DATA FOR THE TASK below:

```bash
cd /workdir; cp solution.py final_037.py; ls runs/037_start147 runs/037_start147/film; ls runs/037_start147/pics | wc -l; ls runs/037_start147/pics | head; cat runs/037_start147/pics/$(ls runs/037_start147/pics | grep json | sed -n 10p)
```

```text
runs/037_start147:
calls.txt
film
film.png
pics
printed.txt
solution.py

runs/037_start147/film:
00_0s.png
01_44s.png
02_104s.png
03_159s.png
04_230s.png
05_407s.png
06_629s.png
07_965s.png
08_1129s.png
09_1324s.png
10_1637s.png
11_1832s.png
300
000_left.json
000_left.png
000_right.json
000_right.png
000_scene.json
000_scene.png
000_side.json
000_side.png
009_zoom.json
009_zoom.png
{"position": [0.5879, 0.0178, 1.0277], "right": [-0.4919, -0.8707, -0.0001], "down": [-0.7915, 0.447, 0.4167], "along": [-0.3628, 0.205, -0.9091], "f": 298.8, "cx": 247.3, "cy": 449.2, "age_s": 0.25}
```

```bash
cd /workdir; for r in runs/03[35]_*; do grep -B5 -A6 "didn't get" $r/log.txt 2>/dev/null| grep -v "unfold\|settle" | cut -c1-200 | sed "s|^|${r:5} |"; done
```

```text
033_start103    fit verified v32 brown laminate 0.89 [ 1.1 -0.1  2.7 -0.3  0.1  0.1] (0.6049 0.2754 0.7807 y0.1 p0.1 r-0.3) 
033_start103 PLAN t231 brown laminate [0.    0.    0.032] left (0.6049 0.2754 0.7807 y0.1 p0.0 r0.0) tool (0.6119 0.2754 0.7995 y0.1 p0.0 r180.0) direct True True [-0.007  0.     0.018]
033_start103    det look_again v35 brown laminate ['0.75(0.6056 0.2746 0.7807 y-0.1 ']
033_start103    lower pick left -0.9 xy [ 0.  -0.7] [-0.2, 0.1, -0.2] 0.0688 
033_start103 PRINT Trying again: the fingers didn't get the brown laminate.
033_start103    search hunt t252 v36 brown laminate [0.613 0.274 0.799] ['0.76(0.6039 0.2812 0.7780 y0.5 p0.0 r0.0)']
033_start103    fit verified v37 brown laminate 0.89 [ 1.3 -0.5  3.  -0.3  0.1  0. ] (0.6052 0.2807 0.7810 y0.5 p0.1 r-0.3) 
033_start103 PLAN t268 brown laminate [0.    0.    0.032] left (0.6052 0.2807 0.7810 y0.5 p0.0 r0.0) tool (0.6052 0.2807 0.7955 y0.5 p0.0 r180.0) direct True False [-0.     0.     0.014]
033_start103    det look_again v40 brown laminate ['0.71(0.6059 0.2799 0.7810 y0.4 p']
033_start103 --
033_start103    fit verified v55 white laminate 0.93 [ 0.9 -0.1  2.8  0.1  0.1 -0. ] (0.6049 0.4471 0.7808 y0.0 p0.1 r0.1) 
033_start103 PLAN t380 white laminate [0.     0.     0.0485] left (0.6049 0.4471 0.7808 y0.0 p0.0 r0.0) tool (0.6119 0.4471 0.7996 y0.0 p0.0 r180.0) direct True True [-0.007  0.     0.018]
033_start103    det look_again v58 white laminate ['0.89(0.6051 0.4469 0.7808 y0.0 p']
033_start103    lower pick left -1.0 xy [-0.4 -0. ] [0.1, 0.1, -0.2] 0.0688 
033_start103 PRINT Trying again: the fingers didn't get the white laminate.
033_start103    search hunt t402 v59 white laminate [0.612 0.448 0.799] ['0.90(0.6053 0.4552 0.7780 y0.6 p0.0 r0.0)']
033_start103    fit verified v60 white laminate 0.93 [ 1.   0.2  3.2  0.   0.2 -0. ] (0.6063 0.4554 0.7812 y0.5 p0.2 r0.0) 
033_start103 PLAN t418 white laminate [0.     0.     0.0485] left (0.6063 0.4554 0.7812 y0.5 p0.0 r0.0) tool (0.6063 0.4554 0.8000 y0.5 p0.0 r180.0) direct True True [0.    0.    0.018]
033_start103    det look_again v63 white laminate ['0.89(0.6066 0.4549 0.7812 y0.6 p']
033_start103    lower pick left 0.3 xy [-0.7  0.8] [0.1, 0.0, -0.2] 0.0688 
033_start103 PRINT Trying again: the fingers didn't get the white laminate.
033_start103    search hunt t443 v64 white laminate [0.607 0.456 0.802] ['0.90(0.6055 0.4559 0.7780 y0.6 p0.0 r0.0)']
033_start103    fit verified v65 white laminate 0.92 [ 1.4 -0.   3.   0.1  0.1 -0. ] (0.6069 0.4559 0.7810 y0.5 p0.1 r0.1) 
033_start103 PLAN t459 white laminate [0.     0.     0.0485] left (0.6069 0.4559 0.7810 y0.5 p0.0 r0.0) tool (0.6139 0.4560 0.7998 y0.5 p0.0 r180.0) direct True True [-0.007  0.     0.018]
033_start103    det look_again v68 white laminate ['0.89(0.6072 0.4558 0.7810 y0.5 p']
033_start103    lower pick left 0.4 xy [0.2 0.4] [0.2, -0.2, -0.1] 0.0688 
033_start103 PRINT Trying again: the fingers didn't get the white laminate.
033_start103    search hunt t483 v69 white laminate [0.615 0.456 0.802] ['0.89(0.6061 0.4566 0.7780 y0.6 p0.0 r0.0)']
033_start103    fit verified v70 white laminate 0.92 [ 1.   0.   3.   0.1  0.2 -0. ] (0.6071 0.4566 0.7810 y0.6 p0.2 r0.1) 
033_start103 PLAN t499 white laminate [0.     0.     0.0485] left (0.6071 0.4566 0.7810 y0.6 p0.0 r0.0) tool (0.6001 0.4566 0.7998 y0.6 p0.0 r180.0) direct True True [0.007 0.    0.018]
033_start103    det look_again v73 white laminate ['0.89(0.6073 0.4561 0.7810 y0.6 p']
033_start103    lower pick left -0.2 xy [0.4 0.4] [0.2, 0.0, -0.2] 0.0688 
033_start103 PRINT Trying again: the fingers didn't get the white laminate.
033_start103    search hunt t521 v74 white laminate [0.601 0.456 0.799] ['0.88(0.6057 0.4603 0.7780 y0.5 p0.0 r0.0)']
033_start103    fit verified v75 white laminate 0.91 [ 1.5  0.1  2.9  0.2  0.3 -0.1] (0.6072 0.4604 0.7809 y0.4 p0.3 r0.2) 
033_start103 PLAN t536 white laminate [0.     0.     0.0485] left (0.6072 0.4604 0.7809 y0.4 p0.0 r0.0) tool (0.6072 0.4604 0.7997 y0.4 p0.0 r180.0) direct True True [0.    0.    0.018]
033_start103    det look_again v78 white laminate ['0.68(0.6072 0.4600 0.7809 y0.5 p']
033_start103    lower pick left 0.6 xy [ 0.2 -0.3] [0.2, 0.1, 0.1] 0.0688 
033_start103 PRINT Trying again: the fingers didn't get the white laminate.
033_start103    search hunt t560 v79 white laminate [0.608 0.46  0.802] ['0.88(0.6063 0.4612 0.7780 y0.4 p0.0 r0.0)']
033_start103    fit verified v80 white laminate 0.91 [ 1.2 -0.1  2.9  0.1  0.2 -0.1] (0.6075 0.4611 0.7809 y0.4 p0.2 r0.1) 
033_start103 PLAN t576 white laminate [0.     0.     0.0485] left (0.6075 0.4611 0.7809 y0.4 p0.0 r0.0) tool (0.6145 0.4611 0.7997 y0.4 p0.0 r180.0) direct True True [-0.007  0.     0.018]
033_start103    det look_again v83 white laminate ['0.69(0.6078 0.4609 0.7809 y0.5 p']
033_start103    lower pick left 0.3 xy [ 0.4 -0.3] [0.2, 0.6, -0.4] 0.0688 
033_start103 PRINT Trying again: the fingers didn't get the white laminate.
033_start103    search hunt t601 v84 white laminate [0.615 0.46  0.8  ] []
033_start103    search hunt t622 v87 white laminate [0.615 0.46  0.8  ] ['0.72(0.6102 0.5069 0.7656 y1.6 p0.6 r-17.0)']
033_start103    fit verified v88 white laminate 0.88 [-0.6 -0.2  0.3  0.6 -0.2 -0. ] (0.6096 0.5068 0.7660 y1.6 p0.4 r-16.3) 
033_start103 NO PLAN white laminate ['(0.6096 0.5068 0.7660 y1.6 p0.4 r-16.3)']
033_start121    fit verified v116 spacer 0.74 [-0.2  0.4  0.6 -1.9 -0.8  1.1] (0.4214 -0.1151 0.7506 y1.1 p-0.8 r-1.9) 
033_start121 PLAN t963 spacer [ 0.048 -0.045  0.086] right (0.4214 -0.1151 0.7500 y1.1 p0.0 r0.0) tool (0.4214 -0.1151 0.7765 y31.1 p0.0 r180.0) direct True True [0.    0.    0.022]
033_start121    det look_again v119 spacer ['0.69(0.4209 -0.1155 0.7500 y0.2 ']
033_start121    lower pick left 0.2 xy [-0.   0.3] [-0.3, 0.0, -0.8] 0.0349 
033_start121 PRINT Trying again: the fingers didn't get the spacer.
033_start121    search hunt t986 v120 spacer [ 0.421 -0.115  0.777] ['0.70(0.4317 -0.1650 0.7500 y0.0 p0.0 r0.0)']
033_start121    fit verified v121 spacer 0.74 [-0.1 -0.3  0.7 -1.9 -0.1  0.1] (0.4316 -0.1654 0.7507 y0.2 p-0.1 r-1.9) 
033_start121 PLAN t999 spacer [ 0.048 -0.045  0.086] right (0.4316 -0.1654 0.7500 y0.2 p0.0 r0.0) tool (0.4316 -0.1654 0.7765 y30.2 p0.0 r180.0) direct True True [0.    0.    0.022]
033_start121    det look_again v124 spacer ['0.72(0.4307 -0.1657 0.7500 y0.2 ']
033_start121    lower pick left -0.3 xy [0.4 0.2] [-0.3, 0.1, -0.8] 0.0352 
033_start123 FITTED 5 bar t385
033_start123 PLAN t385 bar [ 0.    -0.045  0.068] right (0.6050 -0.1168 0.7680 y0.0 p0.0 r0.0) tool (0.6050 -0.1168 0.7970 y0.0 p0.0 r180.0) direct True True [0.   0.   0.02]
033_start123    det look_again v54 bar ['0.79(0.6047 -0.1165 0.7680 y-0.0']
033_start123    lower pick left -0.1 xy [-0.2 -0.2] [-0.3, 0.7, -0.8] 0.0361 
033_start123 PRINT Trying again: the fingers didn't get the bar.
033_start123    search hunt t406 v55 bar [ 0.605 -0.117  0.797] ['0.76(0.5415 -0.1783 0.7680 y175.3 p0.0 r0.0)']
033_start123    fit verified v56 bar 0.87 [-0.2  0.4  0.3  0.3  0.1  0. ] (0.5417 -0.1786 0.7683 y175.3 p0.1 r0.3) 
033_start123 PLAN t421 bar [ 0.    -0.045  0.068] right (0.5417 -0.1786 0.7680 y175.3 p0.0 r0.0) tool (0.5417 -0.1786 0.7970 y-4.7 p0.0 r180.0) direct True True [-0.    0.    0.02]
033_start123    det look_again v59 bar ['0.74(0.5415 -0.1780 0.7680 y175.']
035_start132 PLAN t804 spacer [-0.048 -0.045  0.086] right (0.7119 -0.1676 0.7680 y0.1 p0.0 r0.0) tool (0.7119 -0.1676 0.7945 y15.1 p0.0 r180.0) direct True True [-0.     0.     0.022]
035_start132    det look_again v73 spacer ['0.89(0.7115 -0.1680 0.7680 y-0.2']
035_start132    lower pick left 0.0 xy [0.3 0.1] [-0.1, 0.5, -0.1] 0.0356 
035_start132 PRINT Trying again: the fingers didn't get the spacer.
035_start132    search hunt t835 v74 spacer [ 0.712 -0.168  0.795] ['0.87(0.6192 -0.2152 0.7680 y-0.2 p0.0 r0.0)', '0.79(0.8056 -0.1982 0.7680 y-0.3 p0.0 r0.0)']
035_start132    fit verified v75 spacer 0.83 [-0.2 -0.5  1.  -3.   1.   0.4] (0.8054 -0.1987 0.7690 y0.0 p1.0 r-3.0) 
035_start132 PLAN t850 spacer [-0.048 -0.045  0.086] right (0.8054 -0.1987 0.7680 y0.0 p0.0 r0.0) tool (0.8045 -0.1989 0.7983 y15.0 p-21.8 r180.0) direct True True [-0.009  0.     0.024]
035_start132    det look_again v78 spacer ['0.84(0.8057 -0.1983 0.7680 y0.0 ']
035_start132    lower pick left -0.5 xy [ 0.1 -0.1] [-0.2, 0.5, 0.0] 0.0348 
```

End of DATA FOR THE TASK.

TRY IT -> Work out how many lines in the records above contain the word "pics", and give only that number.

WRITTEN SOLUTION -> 2